La Conférence des présidents d'université

dans un communiqué

"On comprend que la polémique contre la 'cancel culture' vise à justifier la censure", a commenté sur Twitter le sociologue Eric Fassin, qui enseigne à l'université Paris 8.

"C'est effarant de voir s'inventer devant nous un double mythe anti-universitaire", a écrit sur Twitter l'historien Nicolas Offenstadt, maître de conférences à l'université Paris 1 Panthéon-Sorbonne, membre de l'Institut d'histoire moderne et contemporaine.

Le sociologue Arnaud Saint-Martin, chargé de recherches au CNRS, s'est indigné lui aussi des propos de Frédérique Vidal. Il a estimé sur Twitter qu'ils étaient "en phase avec la 'lepénisation du macronisme' et la macronisation du RN".

La section de la Ligue des droits de l'homme de l'Ecole des hautes études en sciences sociales a réclamé quant à elle le départ de Frédérique Vidal. "Sa démission s'impose, tout comme l'abandon de cette prétendue 'enquête' non seulement nauséabonde, mais déshonorante", écrit-elle dans un communiqué. Selon elle, "une accusation typique de l'extrême droite est ainsi reprise une nouvelle fois par une ministre de la République, rassemblant dans une formule ignominieuse un groupe fantasmatique et fantasmé de pseudo-adversaires qui ne sont, en réalité jamais nommés".

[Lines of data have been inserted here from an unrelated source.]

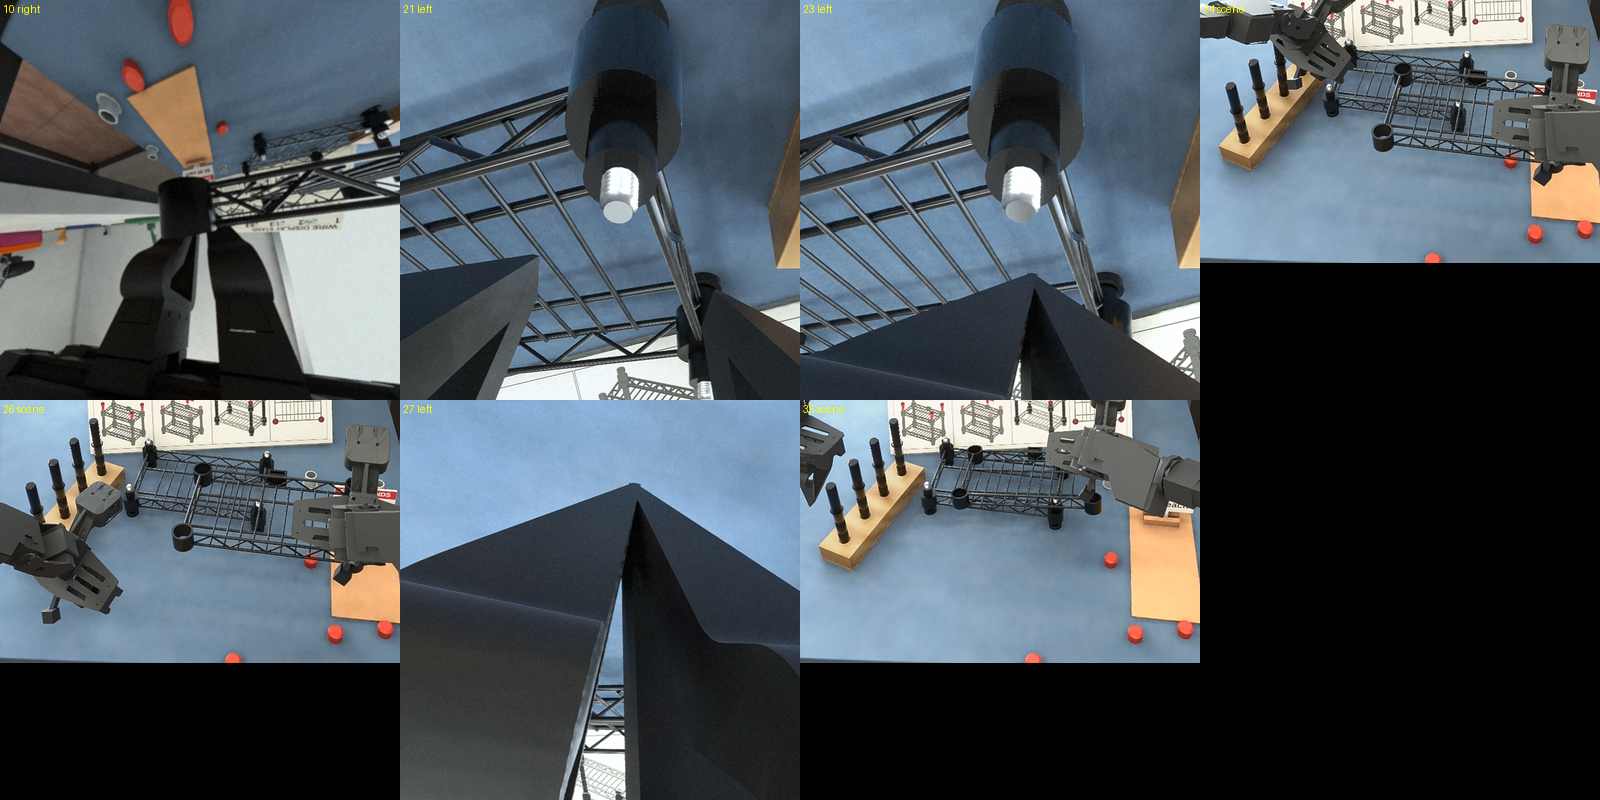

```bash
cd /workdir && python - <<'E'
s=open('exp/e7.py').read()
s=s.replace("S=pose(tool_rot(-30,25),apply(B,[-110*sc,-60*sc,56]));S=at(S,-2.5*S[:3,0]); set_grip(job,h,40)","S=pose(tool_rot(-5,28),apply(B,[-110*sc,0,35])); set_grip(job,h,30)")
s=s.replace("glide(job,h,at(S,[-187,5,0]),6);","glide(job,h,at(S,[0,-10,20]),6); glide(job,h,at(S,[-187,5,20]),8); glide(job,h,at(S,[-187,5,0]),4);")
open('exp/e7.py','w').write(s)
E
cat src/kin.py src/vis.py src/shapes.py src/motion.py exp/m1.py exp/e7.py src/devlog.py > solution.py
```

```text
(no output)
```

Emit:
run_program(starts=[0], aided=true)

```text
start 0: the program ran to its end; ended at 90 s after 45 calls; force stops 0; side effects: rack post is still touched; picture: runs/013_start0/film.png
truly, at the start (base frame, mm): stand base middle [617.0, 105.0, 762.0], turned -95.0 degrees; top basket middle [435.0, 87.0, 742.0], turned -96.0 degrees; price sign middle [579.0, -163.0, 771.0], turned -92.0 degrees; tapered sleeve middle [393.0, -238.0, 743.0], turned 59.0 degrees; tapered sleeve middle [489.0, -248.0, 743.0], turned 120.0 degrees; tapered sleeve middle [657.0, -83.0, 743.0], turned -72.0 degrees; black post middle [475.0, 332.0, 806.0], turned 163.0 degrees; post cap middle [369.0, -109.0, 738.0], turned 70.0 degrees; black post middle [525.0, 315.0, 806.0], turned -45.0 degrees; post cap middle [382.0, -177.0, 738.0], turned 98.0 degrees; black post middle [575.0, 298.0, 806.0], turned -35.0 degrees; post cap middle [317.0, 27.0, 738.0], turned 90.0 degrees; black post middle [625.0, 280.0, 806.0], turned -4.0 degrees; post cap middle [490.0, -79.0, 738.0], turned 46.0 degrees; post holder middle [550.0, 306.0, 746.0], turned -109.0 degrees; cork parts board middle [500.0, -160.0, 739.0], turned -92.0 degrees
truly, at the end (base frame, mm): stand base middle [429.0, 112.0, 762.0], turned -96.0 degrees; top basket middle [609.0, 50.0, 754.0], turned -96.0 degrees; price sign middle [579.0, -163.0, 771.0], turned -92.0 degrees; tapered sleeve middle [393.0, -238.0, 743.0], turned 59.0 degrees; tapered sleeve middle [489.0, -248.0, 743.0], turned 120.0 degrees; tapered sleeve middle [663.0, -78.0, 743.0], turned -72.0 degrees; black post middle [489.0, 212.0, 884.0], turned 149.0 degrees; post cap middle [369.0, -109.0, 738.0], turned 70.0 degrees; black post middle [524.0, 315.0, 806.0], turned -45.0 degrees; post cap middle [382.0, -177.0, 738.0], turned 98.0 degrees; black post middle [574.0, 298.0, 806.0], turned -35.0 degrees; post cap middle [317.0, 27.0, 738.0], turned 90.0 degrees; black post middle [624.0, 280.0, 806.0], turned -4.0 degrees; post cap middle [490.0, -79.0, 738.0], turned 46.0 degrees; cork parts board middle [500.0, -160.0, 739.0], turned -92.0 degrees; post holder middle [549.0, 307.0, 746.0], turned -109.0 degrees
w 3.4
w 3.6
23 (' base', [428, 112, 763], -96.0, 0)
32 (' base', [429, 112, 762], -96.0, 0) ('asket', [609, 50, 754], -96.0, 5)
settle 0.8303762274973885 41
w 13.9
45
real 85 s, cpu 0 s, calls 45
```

Du côté de l'exécutif, Emmanuel Macron a répété son "attachement absolu à l'indépendance des enseignants-chercheurs", a indiqué le porte-parole du gouvernement, Gabriel Attal, mercredi, à la sortie du Conseil des ministres. "La priorité pour le gouvernement, c'est évidemment la situation des étudiants dans la crise sanitaire, c'est évidemment la possibilité d'apporter un soutien financier aux étudiants en difficulté, c'est évidemment de permettre aux étudiants qui le souhaitent de pouvoir revenir progressivement en présentiel à l'université", a toutefois rappelé Gabriel Attal, rejoignant plusieurs voix au sein de la majorité appelant Frédérique Vidal à se concentrer sur ces sujets.